Eklememiz gereken en önemli ayrıntı, hem Stockholm Zirvesi’nin, hem de bu zirveden sonraki diğer iki zirvenin de hukuki bir bağlayıcılığa sahip olmadığı, sadece sorunların çerçevesini ana hatlarıyla ortaya koyan ve yakın vade planlarını açıklayan ve bunu serbest piyasa mekanizmasının devamlılığı üzerine inşa eden bir işleve sahip olduklarıdır.
1992 Rio Zirvesi’nin ardından yaklaşık 10 yıllık bir aradan sonra, 2002 yılında ise Johannesburg Zirvesi düzenlenecekti. Bu zirvenin en önemli yanı, Rio Zirvesi sonrası süreçte, 1992 – 2002 arasında, Gündem 21 çalışmaları ve AB, Dünya Ticaret Örgütü ve Dünya Bankası eliyle yerleşikleştirilmeye çalışılan piyasa odaklı çevre korumacılığı anlayışını daha marjinal, daha ekstrem neo liberal bir çerçeveye oturtmak olacaktı. Bu noktada kullanılan anahtar kavram, “yönetişim (governance)” olacaktı.

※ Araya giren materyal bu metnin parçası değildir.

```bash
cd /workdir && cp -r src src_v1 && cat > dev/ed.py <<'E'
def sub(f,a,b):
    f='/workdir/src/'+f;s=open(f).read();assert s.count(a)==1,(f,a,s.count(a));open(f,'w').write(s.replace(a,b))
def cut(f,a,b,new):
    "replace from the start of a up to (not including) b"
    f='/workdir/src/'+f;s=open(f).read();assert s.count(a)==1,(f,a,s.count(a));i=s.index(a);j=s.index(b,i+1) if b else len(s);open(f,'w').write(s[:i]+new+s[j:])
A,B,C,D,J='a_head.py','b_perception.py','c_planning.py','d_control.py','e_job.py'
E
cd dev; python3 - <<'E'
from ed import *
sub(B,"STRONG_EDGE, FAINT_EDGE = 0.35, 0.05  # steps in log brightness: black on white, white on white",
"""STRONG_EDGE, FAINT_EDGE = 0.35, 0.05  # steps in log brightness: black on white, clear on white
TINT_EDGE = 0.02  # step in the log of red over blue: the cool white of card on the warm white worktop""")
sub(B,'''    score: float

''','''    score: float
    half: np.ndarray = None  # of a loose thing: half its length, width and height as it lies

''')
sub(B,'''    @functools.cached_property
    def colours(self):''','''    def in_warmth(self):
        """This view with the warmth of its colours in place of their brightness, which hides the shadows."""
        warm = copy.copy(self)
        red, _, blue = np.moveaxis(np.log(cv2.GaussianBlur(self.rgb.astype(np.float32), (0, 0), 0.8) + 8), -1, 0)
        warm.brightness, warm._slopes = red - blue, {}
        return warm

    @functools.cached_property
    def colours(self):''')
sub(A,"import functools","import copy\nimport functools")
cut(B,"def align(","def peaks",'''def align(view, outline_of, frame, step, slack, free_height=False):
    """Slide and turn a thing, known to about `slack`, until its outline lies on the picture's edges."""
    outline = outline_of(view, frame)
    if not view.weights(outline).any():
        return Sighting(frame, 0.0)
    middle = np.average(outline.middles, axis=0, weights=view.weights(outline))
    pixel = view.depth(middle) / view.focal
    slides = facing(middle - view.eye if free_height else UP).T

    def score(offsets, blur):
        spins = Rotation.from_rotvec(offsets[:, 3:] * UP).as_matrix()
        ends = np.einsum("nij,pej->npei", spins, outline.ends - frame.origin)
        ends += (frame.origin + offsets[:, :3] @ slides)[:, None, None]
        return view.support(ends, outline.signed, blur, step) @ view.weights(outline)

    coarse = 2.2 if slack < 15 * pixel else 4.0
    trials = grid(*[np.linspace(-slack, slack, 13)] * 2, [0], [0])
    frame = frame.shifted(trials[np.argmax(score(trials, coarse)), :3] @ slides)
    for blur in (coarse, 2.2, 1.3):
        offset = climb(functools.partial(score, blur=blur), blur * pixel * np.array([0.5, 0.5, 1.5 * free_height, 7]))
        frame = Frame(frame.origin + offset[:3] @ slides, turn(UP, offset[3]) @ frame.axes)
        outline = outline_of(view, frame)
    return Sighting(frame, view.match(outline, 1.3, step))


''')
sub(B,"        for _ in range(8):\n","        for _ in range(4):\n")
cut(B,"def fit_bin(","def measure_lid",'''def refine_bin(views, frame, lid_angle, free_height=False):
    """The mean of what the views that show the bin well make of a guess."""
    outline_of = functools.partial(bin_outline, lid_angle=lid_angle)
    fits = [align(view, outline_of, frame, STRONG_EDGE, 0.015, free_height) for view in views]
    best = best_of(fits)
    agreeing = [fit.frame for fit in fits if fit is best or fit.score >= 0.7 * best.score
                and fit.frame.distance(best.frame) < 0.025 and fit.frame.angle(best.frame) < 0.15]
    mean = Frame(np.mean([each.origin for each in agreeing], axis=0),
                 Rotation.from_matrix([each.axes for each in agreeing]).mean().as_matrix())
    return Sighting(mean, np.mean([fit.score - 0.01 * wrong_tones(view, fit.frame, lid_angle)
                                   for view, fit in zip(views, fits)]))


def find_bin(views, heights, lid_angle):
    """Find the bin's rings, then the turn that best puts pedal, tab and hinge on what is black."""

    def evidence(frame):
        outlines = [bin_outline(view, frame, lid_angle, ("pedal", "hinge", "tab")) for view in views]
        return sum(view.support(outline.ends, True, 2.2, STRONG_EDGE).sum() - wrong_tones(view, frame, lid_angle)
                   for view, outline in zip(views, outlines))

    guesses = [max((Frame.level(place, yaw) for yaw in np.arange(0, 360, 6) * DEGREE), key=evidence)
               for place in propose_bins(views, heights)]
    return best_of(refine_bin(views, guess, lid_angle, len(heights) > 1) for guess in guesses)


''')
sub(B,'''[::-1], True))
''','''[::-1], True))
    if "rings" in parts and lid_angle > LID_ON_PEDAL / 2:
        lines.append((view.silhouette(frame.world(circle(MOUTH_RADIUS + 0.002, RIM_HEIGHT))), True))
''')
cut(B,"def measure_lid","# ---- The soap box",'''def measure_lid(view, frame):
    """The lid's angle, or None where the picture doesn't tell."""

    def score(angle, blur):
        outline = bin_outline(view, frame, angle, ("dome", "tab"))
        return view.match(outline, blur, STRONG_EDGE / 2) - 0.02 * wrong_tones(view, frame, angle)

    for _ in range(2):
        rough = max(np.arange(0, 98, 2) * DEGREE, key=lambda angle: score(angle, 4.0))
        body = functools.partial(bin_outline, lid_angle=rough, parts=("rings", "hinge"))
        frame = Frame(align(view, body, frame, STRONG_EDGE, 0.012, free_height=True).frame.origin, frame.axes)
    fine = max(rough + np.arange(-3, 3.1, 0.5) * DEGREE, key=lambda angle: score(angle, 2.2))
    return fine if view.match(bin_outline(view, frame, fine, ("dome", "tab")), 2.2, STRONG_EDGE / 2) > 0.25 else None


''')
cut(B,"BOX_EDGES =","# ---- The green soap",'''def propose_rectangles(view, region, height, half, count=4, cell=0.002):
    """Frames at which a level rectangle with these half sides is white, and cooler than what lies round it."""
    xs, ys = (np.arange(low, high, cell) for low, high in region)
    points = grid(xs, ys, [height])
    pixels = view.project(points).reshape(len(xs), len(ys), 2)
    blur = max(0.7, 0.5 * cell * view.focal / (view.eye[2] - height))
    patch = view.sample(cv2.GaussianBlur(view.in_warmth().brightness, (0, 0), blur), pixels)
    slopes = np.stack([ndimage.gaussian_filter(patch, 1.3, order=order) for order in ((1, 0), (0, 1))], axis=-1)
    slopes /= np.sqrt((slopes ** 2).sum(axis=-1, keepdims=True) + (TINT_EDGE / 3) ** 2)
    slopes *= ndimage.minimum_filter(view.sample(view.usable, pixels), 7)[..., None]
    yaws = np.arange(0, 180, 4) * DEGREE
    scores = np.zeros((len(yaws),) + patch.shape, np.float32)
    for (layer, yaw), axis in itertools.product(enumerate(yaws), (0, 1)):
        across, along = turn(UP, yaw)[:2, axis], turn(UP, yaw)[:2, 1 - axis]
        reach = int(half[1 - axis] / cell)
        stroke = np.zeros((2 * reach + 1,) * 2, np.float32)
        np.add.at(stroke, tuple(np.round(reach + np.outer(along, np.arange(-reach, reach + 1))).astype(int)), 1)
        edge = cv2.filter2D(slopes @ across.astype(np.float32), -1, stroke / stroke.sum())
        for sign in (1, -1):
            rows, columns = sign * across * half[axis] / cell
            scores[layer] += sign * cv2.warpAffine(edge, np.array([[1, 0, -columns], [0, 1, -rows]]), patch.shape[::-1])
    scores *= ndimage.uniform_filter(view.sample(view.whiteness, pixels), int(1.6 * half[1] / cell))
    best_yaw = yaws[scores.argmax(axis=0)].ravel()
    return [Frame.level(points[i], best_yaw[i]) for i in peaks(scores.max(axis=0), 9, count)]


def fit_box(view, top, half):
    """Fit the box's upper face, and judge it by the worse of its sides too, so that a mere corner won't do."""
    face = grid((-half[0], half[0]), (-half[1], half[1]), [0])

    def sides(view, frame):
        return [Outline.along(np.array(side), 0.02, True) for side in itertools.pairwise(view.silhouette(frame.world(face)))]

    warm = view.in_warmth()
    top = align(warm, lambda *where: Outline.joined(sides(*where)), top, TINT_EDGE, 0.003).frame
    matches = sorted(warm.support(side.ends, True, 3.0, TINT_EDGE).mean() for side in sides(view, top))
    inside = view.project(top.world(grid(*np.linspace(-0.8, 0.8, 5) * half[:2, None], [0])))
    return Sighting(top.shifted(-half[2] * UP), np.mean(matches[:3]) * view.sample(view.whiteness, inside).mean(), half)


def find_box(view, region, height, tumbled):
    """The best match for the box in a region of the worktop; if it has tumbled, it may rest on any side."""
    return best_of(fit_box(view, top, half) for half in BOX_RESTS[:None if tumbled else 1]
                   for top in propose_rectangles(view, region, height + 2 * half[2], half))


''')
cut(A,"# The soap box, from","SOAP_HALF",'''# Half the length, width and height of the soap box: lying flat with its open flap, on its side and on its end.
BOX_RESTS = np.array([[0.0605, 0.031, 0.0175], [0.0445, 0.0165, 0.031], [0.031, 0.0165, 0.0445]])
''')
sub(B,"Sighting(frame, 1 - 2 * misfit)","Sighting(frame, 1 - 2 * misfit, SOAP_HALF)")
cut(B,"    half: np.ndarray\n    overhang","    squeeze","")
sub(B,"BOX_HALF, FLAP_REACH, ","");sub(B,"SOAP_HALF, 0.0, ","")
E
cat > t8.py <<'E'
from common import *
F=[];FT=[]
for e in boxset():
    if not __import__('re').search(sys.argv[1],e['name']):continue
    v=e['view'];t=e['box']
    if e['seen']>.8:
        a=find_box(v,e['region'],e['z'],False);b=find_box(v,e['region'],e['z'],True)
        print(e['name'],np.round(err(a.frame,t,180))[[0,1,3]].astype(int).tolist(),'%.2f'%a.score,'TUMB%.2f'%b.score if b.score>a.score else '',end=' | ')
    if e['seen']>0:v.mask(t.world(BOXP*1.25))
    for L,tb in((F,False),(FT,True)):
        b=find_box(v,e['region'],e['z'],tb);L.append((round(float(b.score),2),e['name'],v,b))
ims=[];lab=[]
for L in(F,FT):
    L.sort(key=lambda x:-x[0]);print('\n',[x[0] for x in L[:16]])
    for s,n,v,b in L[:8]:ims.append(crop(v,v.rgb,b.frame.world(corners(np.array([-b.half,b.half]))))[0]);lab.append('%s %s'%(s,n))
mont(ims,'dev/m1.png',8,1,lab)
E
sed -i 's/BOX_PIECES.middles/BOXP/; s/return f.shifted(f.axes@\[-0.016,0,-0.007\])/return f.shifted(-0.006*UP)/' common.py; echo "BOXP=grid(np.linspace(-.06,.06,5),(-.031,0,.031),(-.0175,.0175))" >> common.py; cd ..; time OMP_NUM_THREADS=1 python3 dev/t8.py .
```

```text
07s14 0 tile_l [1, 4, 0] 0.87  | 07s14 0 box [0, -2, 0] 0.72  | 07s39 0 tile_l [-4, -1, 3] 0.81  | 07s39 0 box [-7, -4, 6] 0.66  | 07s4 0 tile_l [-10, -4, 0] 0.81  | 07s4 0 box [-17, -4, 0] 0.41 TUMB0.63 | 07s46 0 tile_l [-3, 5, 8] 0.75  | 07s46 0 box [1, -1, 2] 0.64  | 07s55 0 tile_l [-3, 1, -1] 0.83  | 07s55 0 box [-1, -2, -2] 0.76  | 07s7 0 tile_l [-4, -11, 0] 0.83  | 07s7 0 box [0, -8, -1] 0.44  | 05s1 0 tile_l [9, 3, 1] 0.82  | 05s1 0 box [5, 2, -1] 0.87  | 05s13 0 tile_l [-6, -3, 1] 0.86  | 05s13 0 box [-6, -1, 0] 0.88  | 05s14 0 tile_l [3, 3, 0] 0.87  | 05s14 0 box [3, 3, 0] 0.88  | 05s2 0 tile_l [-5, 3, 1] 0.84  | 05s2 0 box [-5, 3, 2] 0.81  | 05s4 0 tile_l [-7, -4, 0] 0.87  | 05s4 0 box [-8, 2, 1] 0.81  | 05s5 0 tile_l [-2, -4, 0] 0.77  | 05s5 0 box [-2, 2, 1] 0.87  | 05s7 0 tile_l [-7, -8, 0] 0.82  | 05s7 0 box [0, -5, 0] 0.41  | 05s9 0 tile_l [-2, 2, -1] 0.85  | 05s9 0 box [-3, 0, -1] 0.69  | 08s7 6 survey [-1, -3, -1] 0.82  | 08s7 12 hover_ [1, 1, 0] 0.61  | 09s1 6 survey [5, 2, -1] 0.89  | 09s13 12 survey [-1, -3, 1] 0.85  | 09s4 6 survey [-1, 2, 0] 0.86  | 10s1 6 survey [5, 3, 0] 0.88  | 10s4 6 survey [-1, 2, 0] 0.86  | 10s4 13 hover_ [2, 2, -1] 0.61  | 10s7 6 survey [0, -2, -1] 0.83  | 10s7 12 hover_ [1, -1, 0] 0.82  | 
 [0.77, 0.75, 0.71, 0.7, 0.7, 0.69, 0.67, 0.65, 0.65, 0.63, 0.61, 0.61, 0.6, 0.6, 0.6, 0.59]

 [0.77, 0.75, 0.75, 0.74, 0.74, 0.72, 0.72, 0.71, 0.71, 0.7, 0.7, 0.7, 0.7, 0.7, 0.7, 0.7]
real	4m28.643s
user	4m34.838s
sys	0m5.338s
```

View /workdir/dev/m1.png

2002 Zirvesi’nde benimsenen ve doğa sorunlarına karşı tedbir alırken piyasa dinamiklerinin sürekliliğini de garantiye alma kaygısını gözeten ve eko – realist bir zemine dayandığını ileri süren “sürdürülebilir kalkınma” prensibine temelden eklemlenen yönetişim anlayışına göre, “Sivil Toplum Kurumları’nın da mutlaka politika üretme sürecinde (policy) aktif olarak yer almaları gerekliydi, böylelikle demokratik bir karar alma sürecinin yaratılabilirdi”. Çok masum gibi gözüken fakat özde belli başlı piyasa aktörlerini politik aktörlerle eşitleme ve politik süreçlere doğrudan eklemleme amacı güden bu zihniyet, en insani ve kitlesel konuları dahi piyasa aktörlerinin tercihlerine bırakmaya yarayacaktı. Sözgelimi ormanlık arazilerle ilgili bir karar alma sürecinde, sivil toplum kuruluşu olarak, elbette ekoloji örgütlerinin değil de odun ticareti gerçekleştiren firmaların temsilcileri yer alacak, konuyla ilgili politika üretme sürecinde söz konusu piyasa aktörleri etkili ve belirleyici olacaklardı.
Neoliberal zihniyet algısı, hâlihazırda dünyamızı ağır bir şekilde etkileyen ve yakın gelecekte daha da ağır olarak etkilemesi öngörülen küresel iklim değişikliğinden çok daha ağır bir tehdit olarak karşımızda durmaktadır. Nitekim egemen neo liberal dil, ekolojizmi de kendi söylem dünyasında asıl işlevinden uzaklaştıracak bir söylemsel çarpıtmaya uğratarak parlak cümlelerle kamuoyuna sunmakta ve bu yaklaşım, uluslararası örgütler eliyle de devletlere benimsetilmektedir. Ve son tahlilde “hâkim” devletler de, mutlak ve evrensel doğrunun kendisinde saklı olduğuna inanmış bu evrensel söyleme, dışlanma korkusunu da ekleyelim, teslim olmak zorunda kalıyorlar.
Küresel ekolojik sorunların çözümü, öncelikle zihniyet dünyalarının değişmesinden başlayan bir süreçle anlam kazanabilir. Neo liberal zihniyetin içerisinden konuşan bir dil varlığını devam ettirdikçe, dürüst olmak gerekirse, emisyon oranlarının ne ölçüde azaltılacağı pek önem taşımayacaktır, nitekim alınacak her tedbirin piyasa dinamiklerine uyumlandırıldığını bilmiş olacağız.